Uganda becomes 1st African country to host Afghan refugees
KAMPALA, Uganda (AA) – The first batch of evacuees from Afghanistan arrived in Uganda on Wednesday morning.
The first group of evacuees came aboard a private chartered flight and were received at Entebbe International Airport by the Ministry of Foreign Affairs officials and their counterparts from the US Embassy in Uganda.
“The United States expresses its appreciation to the Ugandan people for their generosity and hospitality toward these communities,” the US Embassy in Kampala said in a statement.
Uganda’s Foreign Ministry said the first batch has 51 people.
“The 51 evacuees who included men, women, and children underwent the necessary security screening as well as the mandatory COVID-19 testing and the required quarantine procedures,” the ministry said.
Ugandan officials said last week that at the US request, the country would shelter up to 2,000 people fleeing Afghanistan.
They will stay in hotels. Uganda will be used as a transit point before they are taken to a third country.
Uganda’s minister for relief, disaster preparedness, and refugees last week explained they are not refugees but “Afghans at risk”. Most of them are translators and government officials.
Escorted by the Ugandan police, the Afghan nationals were transported to Imperial Resort Beach Hotel, one of the five-star luxury hotels in Entebbe.
Journalists were not allowed by the security personnel to speak to the refugees.
Privacy, safety
Uganda’s State Minister for Foreign Affairs John Mulimba said that some of the Afghan refugees may be among those wanted by the Taliban so their privacy and safety are a priority.
Mulimba called on media houses to exercise confidentiality while reporting on the Afghan refugees in the country.
“You may photograph and publish photos of some of them wanted by the Taliban hence endangering their lives. So please be very careful,” he said.
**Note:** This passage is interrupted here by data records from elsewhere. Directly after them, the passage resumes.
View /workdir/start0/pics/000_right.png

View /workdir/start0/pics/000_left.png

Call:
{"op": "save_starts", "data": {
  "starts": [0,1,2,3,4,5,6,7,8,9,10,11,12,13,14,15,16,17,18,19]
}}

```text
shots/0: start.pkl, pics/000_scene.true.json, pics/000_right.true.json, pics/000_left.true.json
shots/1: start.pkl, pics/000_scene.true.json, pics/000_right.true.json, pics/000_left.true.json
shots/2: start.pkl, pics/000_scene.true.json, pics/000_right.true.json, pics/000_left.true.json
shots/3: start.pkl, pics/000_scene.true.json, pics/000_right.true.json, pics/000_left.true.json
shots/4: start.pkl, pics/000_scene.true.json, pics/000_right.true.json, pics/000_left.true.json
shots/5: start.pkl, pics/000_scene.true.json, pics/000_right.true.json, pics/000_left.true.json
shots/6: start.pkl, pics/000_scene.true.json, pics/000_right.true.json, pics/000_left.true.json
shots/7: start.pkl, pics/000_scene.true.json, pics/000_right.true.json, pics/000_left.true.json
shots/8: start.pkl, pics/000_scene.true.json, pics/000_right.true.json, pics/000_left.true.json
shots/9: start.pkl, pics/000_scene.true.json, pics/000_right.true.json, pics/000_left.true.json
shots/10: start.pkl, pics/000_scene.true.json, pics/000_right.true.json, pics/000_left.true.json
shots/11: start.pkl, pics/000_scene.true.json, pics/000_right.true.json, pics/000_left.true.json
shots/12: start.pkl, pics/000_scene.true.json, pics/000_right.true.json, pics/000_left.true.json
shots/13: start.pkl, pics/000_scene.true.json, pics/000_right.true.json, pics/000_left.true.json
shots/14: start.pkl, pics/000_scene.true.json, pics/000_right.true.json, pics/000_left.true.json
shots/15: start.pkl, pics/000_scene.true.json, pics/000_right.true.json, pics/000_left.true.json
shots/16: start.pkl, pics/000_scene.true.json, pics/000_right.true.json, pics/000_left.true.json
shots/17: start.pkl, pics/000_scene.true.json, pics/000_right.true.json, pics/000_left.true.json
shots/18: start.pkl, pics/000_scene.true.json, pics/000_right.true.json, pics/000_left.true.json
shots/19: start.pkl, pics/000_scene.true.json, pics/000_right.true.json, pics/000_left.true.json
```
After taking Kabul on Aug. 15, with the president and other top officials leaving Afghanistan, the Taliban announced a general amnesty for state employees, encouraged women to participate in its prospective government, and pledged that Afghan soil would not be a springboard for harming any country.
Currently, the US and allies are racing against time to complete the withdrawal of forces and stranded people by Aug. 31.
A landlocked country in East Africa, Uganda becomes the first African country to host Afghan refugees.
It is the largest refugee-hosting nation on the African continent and the fourth in the world, with over 1.5 million refugees.
The vast influx of refugees is due to several factors in Uganda’s neighboring countries, especially war and violence in South Sudan and the Democratic Republic of the Congo, and associated economic crisis and political instability in the region.